Artı Gerçek yazarı Baskın Oran, Türkiye için yaptığı genel değerlendirmede şu ifadeleri kullandı: 

'EKONOMİK DURUM KÖTÜLEŞTİKÇE SİYASİ BASKI ARTTI' 

"İç ve dış politika diye ayrılmasının zor olduğunu düşünüyorum. Bu yaşa geldim, benden 15 yaş büyük ağabeylerimin kuşağını da tanırım, hiçbir yıldan bu kadar yılmamışlardı. 'Hiç bu kadar kötüsünü yaşamadık' dediler. Dışta pandemi, içte pandemi artı rejim, biraz ağır geldi Türkiye'ye. Şimdi dışa bakınca, hiç olmazsa Trump gitti. Bu ciddi anlamda çok olumlu bir gelişme. Ama içte olumlu bir gelişme olmadığı gibi her şey daha da sertleşti. Ekonomik durum kötüleştikçe siyasi baskı arttı. Siyasi baskı artınca muhalefetin yeterince karşı koyamayışını gören rejim, siyasi baskıyı gittikçe artırıyor. 

'KOMPLE BİR KARŞI DEVRİM YAŞIYORUZ' 

"Ben şahsen 'reform' kelimesi telaffuz edilecek diye ödü kopanlardanım. Çünkü her 'reform yapacağız' dediklerinde AİHM veya AYM'nin kararları elinin bir hareketiyle kenara süpürülüyor ve insanlar mahkumiyet alamadan 5 yıl içeride tutuklu kalmış oluyor. Selahattin Demirtaş mı, Ahmet Altan mı, Osman Kavala mı dersin, saymakla bitecek gibi değil. Bunun özetini söyleyeyim ben. Komple bir karşı devrim yaşıyoruz. Neye karşı? 1920'de Mustafa Kemal'in Kurtuluş Savaşı'nı başarıya ulaştırdıktan sonra çağdaş uygarlık seviyesi diye bildiğimiz batılı düzeni getirmesi, onun üst yapısını getirmesi. Buna karşı, bir karşı devrim. 

'BUNUN SEBEBİNİ DEVRİM YAPANLARIN TORUNLARINDA ARAMAK LAZIM' 

"Peki hangi yöntemleri kullanıyor bu karşı devrimleri yapan AKP ve MHP? Devrimin kullandığı aynı yöntemi, yani kuvvetler birliği. Yürütme, hem yasamaya hakim, hem yargıya hakim. Mustafa Kemal de kuvvetler birliği ilkesini uyguladı ama bir Kurtuluş Savaşı vardı, düşman orduları Polatlı'ya kadar gelmişti. Onun arkasında zafer kazanılınca batılılaşma başladı. İşte Erdoğan ve Bahçeli'nin yaptığı karşı devrim, bu batılılaşmaya karşı. Özet bu. Bunu nasıl yapabiliyorlar? Çünkü 100 yıl geçti aradan ve Türkiye bu 100 yılda batılı bir ülke oldu, ağır aksak da olsa demokrasisi oldu. Bir kere bunun sebebini devrim yapanların torunlarında aramak lazım. Devrim yapanların torunları 1950'den bu yana hiç evrim geçirmediler.  

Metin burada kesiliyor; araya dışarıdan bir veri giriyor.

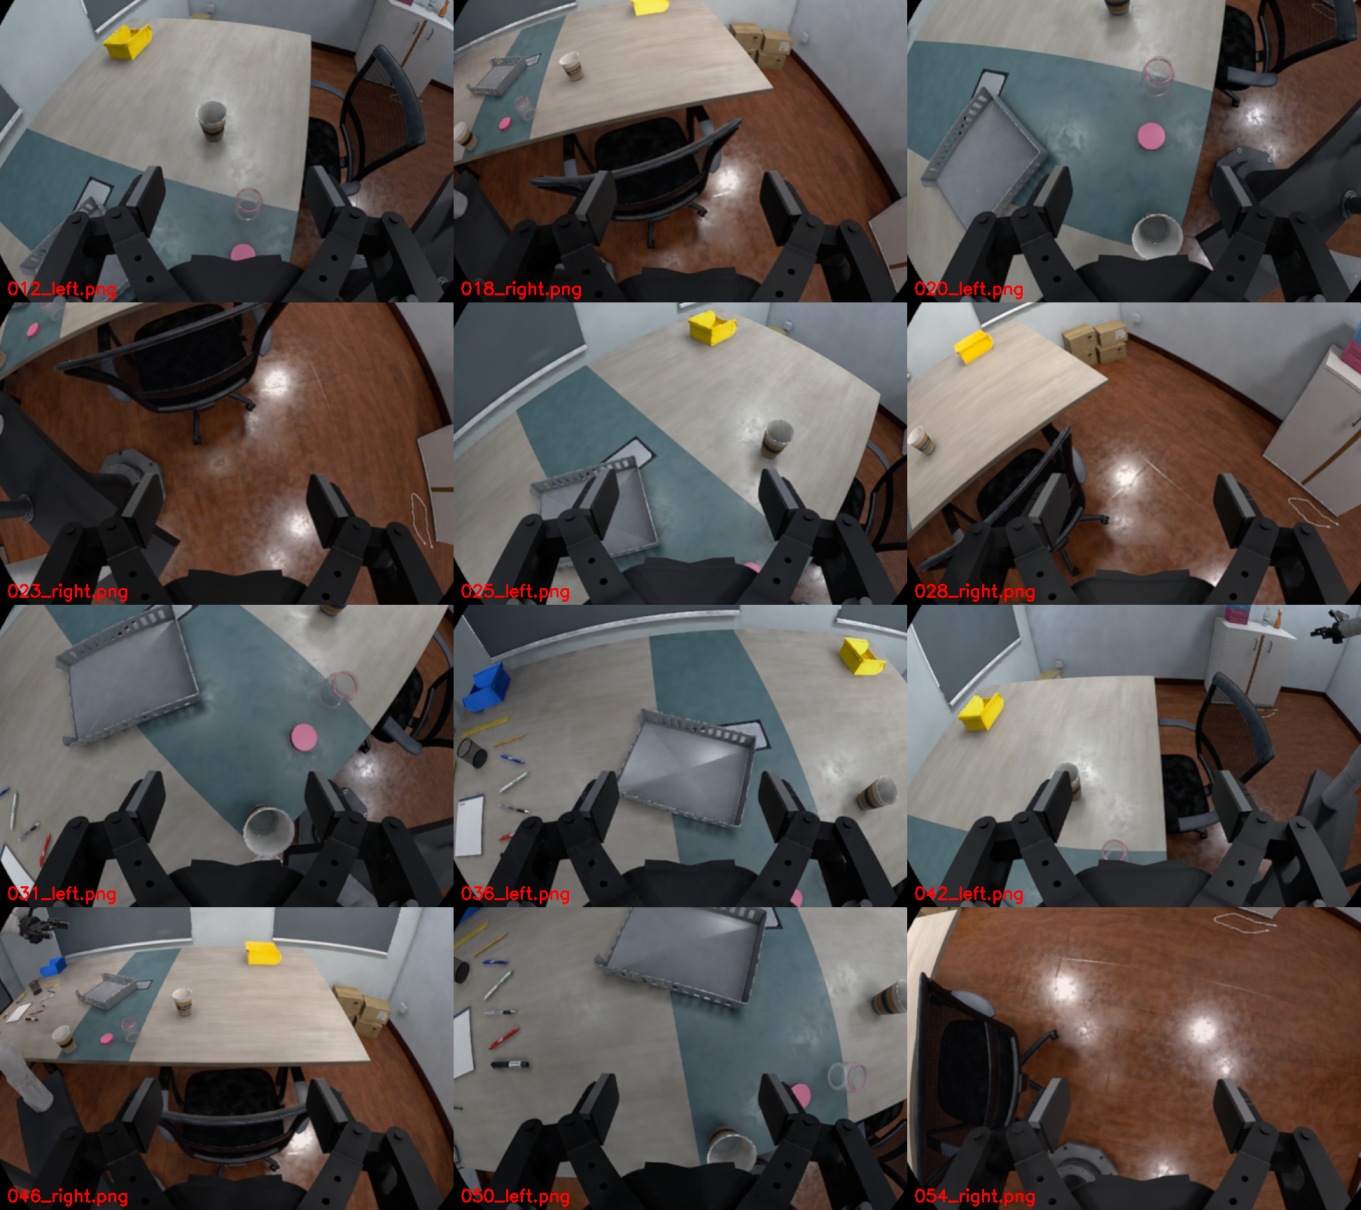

'HDP'Yİ DIŞLAMAKTAN GEÇİYOR DEVRİMCİLERİN TORUNLARININ YÖNTEMİ' 

"Siz, dış politikadan başlayalım dediniz, değil mi? S-400 dediğiniz zaman, Libya'ya 18 ay asker dediğiniz zaman, Azerbaycan'a asker yollamak dediğiniz zaman, muhalefet ne yapıyor? Tabii, tek muhalefet partisi olan HDP'yi tenzih ediyorum. İyi Parti'yi memnun etmek için bir partinin adına Türkiye'nin baş faşistinin adını veriyor; Nihal Atsız. Nihal Atsız, saçını bile Hitler gibi tarıyordu. İkincisi, 'hiç evrim geçirmediler Kemalistler' derken, baş örtülü kızları üniversiteye sokmamak başta olmak üzere bugünü hazırladılar. Üçüncü olarak, Kürtlerle birlikte mücadele edip de gerçek demokrasiyi getireceğiz diye ödleri kopuyor. HDP'yi dışlamaktan geçiyor devrimcilerin torunlarının yöntemi. Bu durumda tabii ki MHP ve AKP'nin baskısı gittikçe artabiliyor."  

"Neden bu kadar belirleyicidir Kürt siyaseti?" sorusuna Baskın Oran, şu yanıtı verdi: 

"İktidarda AKP ve MHP var dedik ama bu eksik bir tanım. İktidarda benim mahşern dört atlısı dediğim dörtlü bir koalisyon var. Dinci AKP, ırkçı MHP, ehlileştirilmiş Ergenekon, ulusolcular. Pokerde beş benzemez derler ya, bunlar da dört benzemez, hiçbir ortak paydaları yok, Kürt aleyhtarlığından başka. Dolayısıyla devamlı Kürt aleyhtarlığı yapıyorlar ki bu koalisyonu bir arada tutabilsinler."   

'UMUTLUYUM' 

Oran, 2021 için öngörülerini şöyle açıkladı: 

"Bu soruyu keşke sormasaydınız çünkü ben genellikle iyimser bir insanım. Fakat önümüzdeki ayların, gerek pandemi gerekse rejim açısından fazla umutlu olmaya imkan vermeyeceğinden korkuyorum. Ben gene umutluyum. İktidardaki koalisyon, işin o kadar cılkını çıkardı ve çıkarmaya devam edecek gözüküyor ki, buna karşı bir ciddi tepkinin doğmaması mümkün değil."